Until launch costs drop, Starcloud's initial customers are military and earth observation satellites that are bottlenecked by data downlink capacity. By processing data in space, Starcloud solves this problem and can charge premium rates, building a sustainable business while waiting for the larger market to become viable.

From a first-principles perspective, space is the ideal location for data centers. It offers free, constant solar power (6x more irradiance) and free cooling via radiators facing deep space. This eliminates the two biggest terrestrial constraints and costs, making it a profound long-term shift for AI infrastructure.

Proposed solutions to satellite streaks in astronomical images, such as data sharing and dimmer paint, are insufficient to solve the problem. These fixes cannot keep pace with the exponential growth in the number of satellites planned for launch. The only viable long-term solution—launching telescopes into much higher orbits—is prohibitively complex and expensive.

Skepticism around orbital data centers mirrors early doubts about Starlink, which was initially deemed economically unfeasible. However, SpaceX drastically reduced satellite launch costs by 20x, turning a "pipe dream" into a valuable business. This precedent suggests a similar path to viability exists for space-based AI compute.

The two largest physical costs for AI data centers—power and cooling—are essentially free and unlimited in space. A satellite can receive constant, intense solar power without needing batteries and use the near-absolute zero of space for cost-free cooling. This fundamentally changes the economic and physical limits of large-scale computation.

The company initially explored space-based solar but realized beaming power to Earth is highly inefficient. Since most new energy powers data centers anyway, they pivoted to moving the data centers to the power source in space, eliminating the massive energy loss from transmission.

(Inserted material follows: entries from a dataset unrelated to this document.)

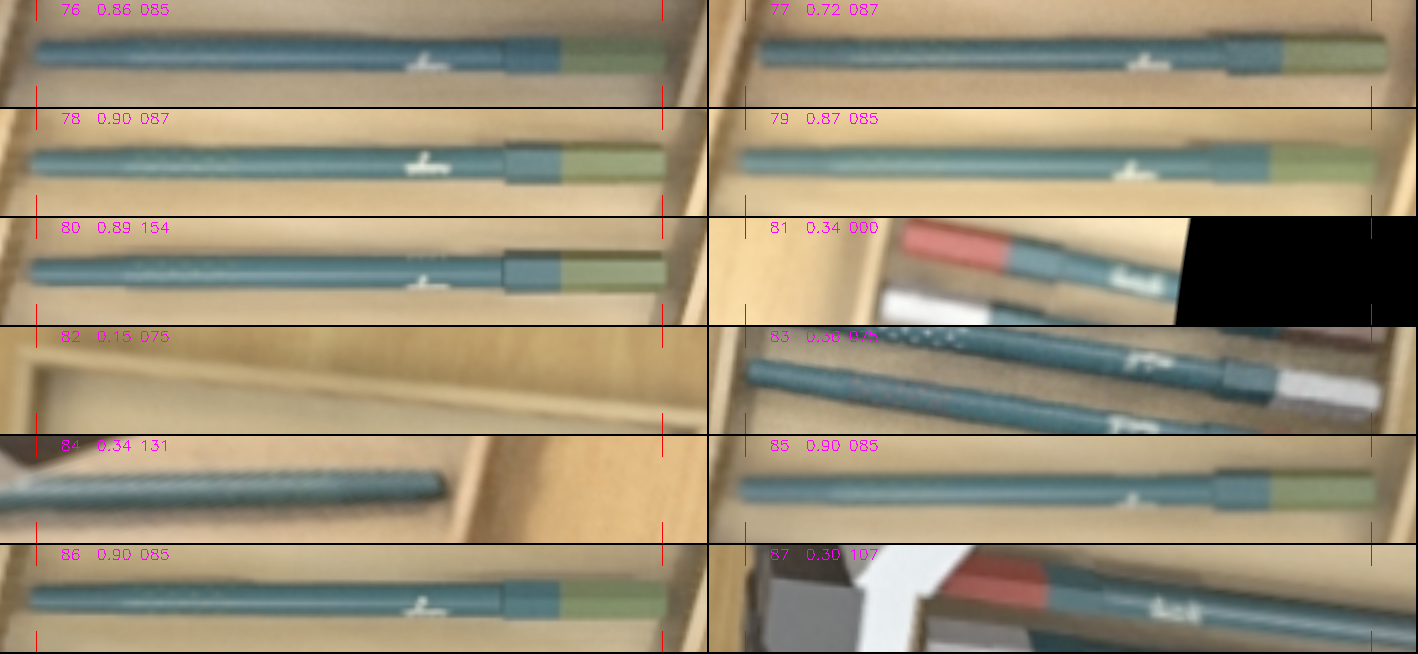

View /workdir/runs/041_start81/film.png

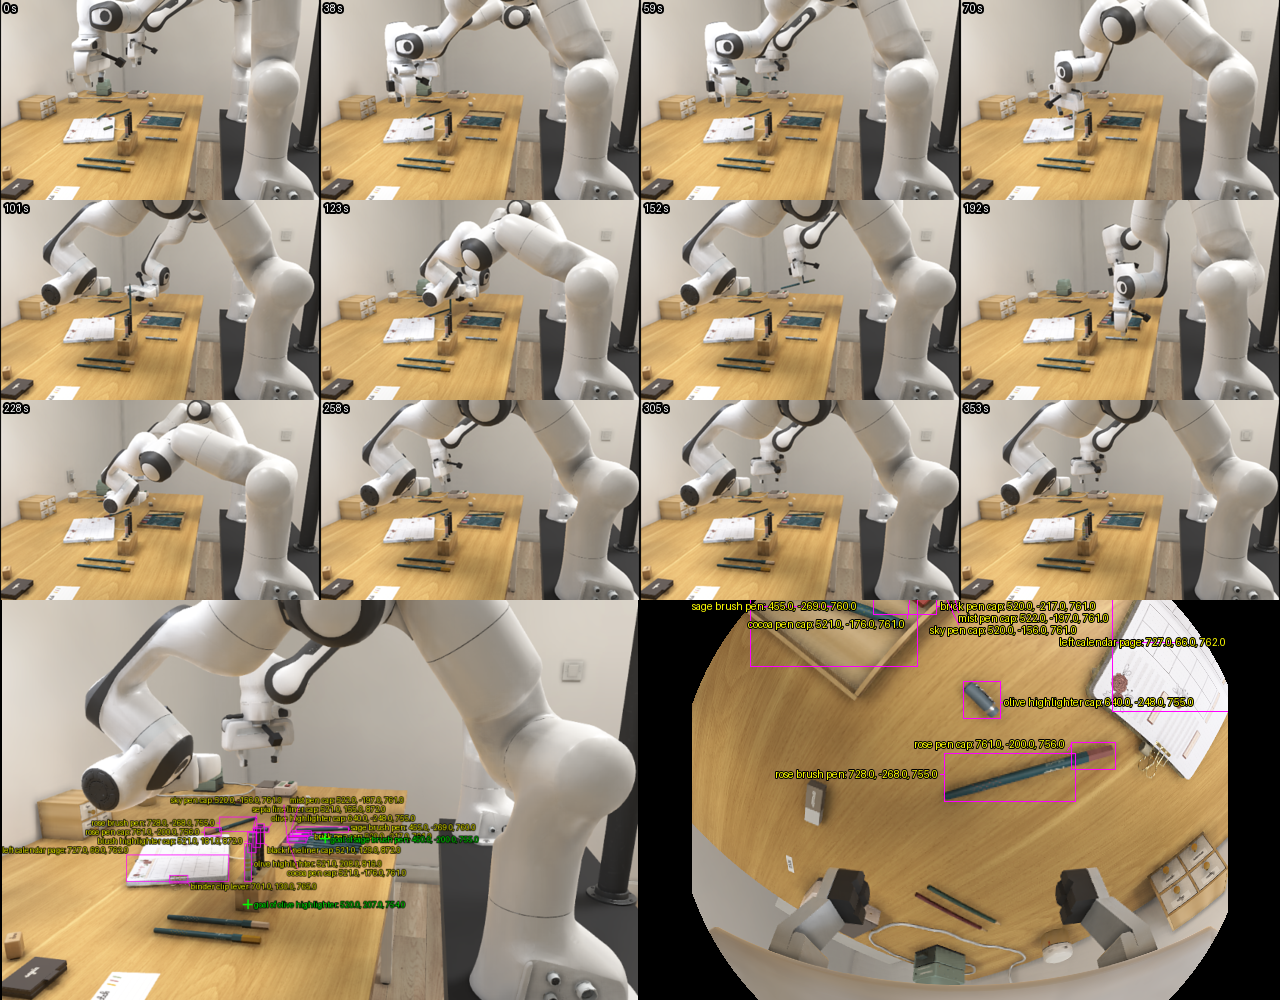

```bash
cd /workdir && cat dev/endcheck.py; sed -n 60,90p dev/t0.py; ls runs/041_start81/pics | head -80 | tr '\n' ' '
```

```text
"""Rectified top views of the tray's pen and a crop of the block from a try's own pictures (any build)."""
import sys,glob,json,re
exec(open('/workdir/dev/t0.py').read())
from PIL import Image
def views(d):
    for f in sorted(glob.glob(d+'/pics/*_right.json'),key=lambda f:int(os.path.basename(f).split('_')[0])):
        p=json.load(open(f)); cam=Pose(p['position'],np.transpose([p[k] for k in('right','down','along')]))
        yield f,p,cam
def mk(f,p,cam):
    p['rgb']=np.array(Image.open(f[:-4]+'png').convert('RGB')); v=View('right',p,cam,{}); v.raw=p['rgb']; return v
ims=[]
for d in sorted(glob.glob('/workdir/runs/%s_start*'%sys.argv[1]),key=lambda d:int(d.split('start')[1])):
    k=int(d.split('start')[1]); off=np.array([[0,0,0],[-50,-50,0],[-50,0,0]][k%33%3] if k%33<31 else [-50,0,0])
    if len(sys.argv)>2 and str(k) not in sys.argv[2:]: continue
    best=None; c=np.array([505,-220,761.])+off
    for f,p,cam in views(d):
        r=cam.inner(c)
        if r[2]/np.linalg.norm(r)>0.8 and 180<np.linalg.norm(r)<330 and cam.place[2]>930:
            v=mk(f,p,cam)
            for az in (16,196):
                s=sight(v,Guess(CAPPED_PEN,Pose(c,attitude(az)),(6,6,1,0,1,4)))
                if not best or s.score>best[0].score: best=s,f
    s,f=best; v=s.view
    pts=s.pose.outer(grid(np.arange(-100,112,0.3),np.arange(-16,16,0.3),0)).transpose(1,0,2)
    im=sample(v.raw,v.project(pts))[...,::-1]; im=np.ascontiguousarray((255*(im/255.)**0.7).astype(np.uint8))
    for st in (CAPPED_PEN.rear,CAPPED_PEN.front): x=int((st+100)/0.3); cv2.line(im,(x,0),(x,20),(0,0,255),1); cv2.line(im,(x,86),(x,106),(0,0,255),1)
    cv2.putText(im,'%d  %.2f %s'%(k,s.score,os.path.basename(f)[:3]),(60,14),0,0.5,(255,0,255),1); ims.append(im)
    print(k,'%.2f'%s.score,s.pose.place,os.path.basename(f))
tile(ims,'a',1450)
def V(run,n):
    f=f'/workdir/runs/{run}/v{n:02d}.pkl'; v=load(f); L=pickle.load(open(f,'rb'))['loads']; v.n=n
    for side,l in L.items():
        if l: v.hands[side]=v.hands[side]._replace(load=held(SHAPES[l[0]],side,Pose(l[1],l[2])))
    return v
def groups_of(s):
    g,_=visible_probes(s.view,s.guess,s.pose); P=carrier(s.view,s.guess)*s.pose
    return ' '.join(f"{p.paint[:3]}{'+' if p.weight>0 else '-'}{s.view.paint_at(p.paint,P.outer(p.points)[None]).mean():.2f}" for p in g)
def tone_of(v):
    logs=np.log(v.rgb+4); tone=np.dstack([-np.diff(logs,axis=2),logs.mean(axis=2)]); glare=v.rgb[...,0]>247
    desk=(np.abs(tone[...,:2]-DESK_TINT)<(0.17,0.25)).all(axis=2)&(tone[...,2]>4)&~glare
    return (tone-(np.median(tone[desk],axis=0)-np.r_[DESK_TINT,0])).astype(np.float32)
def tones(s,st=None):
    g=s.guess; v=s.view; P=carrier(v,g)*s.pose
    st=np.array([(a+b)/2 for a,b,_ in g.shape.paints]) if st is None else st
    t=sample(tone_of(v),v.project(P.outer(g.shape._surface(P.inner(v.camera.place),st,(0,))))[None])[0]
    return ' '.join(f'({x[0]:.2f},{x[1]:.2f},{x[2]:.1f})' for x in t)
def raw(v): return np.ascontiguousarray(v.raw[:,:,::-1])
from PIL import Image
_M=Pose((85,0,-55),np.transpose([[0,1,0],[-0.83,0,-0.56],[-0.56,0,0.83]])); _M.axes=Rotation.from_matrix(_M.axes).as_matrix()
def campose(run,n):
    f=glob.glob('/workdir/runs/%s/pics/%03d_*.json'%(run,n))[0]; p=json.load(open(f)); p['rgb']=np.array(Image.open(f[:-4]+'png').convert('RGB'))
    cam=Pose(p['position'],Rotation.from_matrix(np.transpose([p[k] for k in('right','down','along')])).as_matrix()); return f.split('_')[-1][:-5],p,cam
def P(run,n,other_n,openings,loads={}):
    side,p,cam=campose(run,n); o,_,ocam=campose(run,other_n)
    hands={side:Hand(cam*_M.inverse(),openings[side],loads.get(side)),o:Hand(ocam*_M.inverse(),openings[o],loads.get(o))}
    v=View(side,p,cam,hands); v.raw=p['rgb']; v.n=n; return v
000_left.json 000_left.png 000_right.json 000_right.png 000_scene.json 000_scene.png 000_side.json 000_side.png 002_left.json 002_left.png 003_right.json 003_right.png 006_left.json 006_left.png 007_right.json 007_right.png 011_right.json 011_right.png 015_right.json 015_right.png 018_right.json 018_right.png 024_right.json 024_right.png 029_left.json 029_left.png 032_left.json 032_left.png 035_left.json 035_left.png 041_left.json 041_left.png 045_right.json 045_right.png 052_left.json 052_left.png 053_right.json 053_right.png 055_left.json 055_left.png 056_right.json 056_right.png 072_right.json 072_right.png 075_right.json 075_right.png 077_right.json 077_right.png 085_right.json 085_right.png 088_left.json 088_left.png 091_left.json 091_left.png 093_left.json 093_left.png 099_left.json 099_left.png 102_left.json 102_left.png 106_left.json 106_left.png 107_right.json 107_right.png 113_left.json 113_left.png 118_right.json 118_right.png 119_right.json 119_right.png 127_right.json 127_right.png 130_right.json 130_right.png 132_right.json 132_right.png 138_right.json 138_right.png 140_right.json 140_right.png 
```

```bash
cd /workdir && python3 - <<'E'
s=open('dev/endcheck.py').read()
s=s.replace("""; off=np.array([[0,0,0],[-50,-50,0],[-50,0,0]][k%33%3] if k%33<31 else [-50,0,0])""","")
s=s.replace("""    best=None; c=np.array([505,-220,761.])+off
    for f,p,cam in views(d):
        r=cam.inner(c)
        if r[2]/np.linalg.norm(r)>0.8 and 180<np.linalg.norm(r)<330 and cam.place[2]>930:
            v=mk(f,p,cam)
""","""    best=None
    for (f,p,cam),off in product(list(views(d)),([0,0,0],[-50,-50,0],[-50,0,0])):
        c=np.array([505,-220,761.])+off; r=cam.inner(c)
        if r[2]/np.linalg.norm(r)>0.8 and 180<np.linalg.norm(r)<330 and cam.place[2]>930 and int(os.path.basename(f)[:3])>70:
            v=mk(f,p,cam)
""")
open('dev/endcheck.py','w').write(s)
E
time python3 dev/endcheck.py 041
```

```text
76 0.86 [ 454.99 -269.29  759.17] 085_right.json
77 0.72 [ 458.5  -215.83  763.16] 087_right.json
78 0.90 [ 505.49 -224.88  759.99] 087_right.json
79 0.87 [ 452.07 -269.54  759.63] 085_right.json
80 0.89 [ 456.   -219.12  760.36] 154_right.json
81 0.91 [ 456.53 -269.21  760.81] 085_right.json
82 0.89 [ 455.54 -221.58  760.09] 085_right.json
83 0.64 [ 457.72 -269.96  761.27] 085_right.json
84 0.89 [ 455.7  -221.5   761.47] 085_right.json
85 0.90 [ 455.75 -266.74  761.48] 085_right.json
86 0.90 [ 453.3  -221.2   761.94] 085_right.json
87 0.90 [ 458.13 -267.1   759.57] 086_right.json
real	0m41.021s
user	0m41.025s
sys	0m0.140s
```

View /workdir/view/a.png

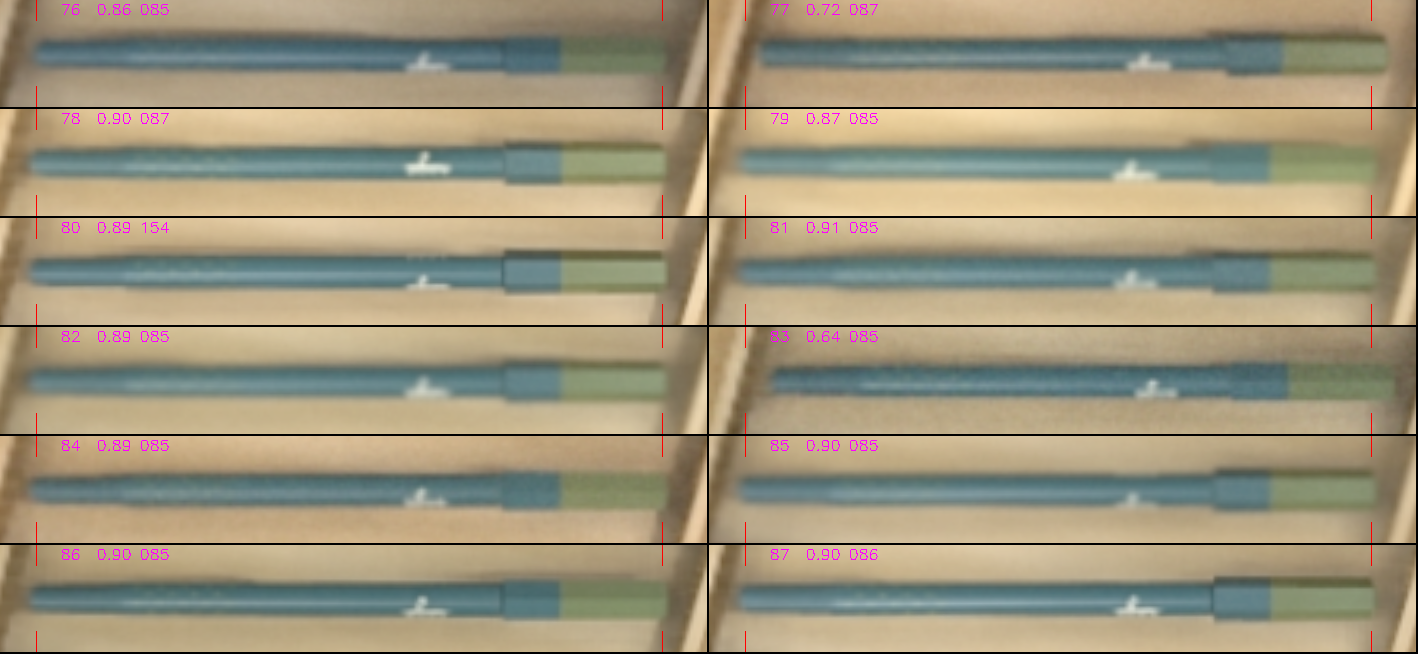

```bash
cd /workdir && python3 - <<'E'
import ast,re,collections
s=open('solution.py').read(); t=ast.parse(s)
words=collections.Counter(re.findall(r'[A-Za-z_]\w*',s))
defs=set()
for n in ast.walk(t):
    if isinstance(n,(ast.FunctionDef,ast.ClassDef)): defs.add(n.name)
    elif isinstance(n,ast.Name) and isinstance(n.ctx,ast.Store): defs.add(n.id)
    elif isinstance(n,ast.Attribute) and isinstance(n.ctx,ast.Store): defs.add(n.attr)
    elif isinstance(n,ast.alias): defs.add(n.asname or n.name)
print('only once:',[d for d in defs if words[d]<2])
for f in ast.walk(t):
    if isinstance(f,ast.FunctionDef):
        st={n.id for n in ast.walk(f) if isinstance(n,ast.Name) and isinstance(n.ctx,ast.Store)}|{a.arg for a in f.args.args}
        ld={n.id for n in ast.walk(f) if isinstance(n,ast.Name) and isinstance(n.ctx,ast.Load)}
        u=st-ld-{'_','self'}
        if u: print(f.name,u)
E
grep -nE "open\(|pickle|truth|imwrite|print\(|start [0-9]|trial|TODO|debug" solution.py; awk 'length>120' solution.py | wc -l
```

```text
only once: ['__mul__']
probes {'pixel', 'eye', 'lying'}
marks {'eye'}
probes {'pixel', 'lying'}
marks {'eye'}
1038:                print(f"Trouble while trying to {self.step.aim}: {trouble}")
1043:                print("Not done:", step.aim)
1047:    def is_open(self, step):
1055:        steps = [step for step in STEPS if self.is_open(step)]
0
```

Space telescopes were designed to overcome atmospheric distortion, but they are now threatened by the explosive growth of satellite mega-constellations like Starlink. The light pollution from tens of thousands of low-orbit objects is beginning to contaminate a majority of images, undermining the effectiveness of humanity's most advanced astronomical tools.

The astronomical power and cooling needs of AI are pushing major players like SpaceX, Amazon, and Google toward space-based data centers. These leverage constant, intense solar power and near-absolute zero temperatures for cooling, solving the biggest physical limitations of scaling AI on Earth.

Counterintuitively, space's vacuum acts as a powerful insulator (like a thermos), preventing heat dissipation through convection. This forces reliance on less efficient infrared radiation. The engineering challenge is maximizing this radiation, not leveraging the coldness of space.